Associated Press
Dec 13, 2025, 08:00 PM ET
NEW YORK — Fernando Mendoza, quarterback of No. 1 Indiana, won the Heisman Trophy on Saturday night, becoming the first Hoosier to capture college football’s most prestigious award since it began in 1935.
Mendoza totaled 2,362 points, including 643 first-place votes, outpacing Vanderbilt quarterback Diego Pavia (1,435 points), Notre Dame running back Jeremiyah Love (719) and Ohio State quarterback Julian Sayin (432).
The redshirt junior guided Indiana to its first No. 1 ranking and the top seed in the 12-team College Football bracket, throwing for 2,980 yards and a nation-leading 33 touchdown passes while adding six rushing scores. Indiana, the last unbeaten team in major college football, will play a CFP quarterfinal in the Rose Bowl on Jan. 1.
“I haven’t seen the numbers yet,” Mendoza said. “But it’s such an honor to be mentioned with these guys. It’s really a credit to our team. It’s a team award.”
A transfer from California and the Hoosiers’ first-year starter, Mendoza is the centerpiece of an offense that shattered program records for touchdowns and points after last season’s surprise run to the CFP. He is the second Heisman finalist in school history (Anthony Thompson was runner-up in 1989), the seventh Indiana player to finish in the top 10, and the program’s first winner. Indiana also produced back-to-back top-10 finishers for the first time; Kurtis Rourke was ninth last year.
“This trophy might have my name on it,” Mendoza told the crowd, “but it belongs to all of you. It belongs, for the first time, in Bloomington. Playing in front of Hoosier Nation is one of the greatest privileges of my life.”
Mendoza’s Heisman followed other honors this week: he was named The Associated Press Player of the Year and picked up the Maxwell and Davey O’Brien awards Friday night. Love won the Doak Walker Award.
Diego Pavia, the confident Commodore, set a Vanderbilt single-season record with 3,192 passing yards and 27 touchdowns while leading Vanderbilt to its first 10-win season and six SEC victories, including four over ranked teams. Vanderbilt reached No. 9 in the AP poll, its highest since 1937. Pavia is Vanderbilt’s first Heisman finalist. The graduate student from Albuquerque went from junior college to New Mexico State to Vanderbilt via the transfer portal and played this season under a preliminary injunction as he challenges NCAA eligibility rules. Vanderbilt will play Iowa in the ReliaQuest Bowl on Dec. 31.

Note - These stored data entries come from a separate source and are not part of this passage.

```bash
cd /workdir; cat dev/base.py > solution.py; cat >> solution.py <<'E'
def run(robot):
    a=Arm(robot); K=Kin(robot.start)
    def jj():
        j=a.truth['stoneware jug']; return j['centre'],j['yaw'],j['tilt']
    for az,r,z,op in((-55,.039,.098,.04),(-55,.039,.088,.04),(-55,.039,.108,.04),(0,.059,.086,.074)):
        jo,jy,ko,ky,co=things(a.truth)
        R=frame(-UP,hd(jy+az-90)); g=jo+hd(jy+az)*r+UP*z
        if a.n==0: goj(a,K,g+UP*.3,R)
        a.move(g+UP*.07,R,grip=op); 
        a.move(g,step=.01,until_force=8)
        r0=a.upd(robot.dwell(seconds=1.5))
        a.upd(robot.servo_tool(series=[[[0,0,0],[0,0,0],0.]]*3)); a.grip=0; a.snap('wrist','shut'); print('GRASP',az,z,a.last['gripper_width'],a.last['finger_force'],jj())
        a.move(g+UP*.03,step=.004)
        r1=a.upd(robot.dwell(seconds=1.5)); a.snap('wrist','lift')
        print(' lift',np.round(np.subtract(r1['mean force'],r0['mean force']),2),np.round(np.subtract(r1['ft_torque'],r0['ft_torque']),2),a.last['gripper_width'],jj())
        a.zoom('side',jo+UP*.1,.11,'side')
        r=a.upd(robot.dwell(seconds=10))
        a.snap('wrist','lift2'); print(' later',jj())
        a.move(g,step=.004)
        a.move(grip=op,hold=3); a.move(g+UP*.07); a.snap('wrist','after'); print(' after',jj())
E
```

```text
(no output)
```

Julian Sayin led Ohio State to a No. 1 ranking for much of the season, throwing for 3,329 yards and tying for second nationally with 31 touchdown passes. The sophomore from Carlsbad, California, arrived at Ohio State after an initial commitment to Alabama and a portal move following a coaching change. Sayin had three games this season with at least 300 passing yards, three touchdowns, no interceptions and a completion rate of at least 80% — a feat matched in the last 40 years only by Geno Smith in 2012. Ohio State faces a CFP quarterfinal in the Cotton Bowl on Dec. 31.
Jeremiyah Love put himself in Heisman contention as one of the nation’s top rushers. The junior from St. Louis finished fourth in the FBS with 1,372 rushing yards, averaged 114.3 yards per game (fifth), and scored 18 rushing touchdowns (third). Love was the first player in Notre Dame history to record multiple runs of 90 yards or longer — a 98-yarder against Indiana in last year’s playoffs and a 94-yarder against Boston College this season. His balance and ability to break tackles were season highlights, and he formed a potent backfield duo with Jadarian Price that helped first-time starter C.J. Carr emerge as a top young quarterback.
The Associated Press contributed to this report.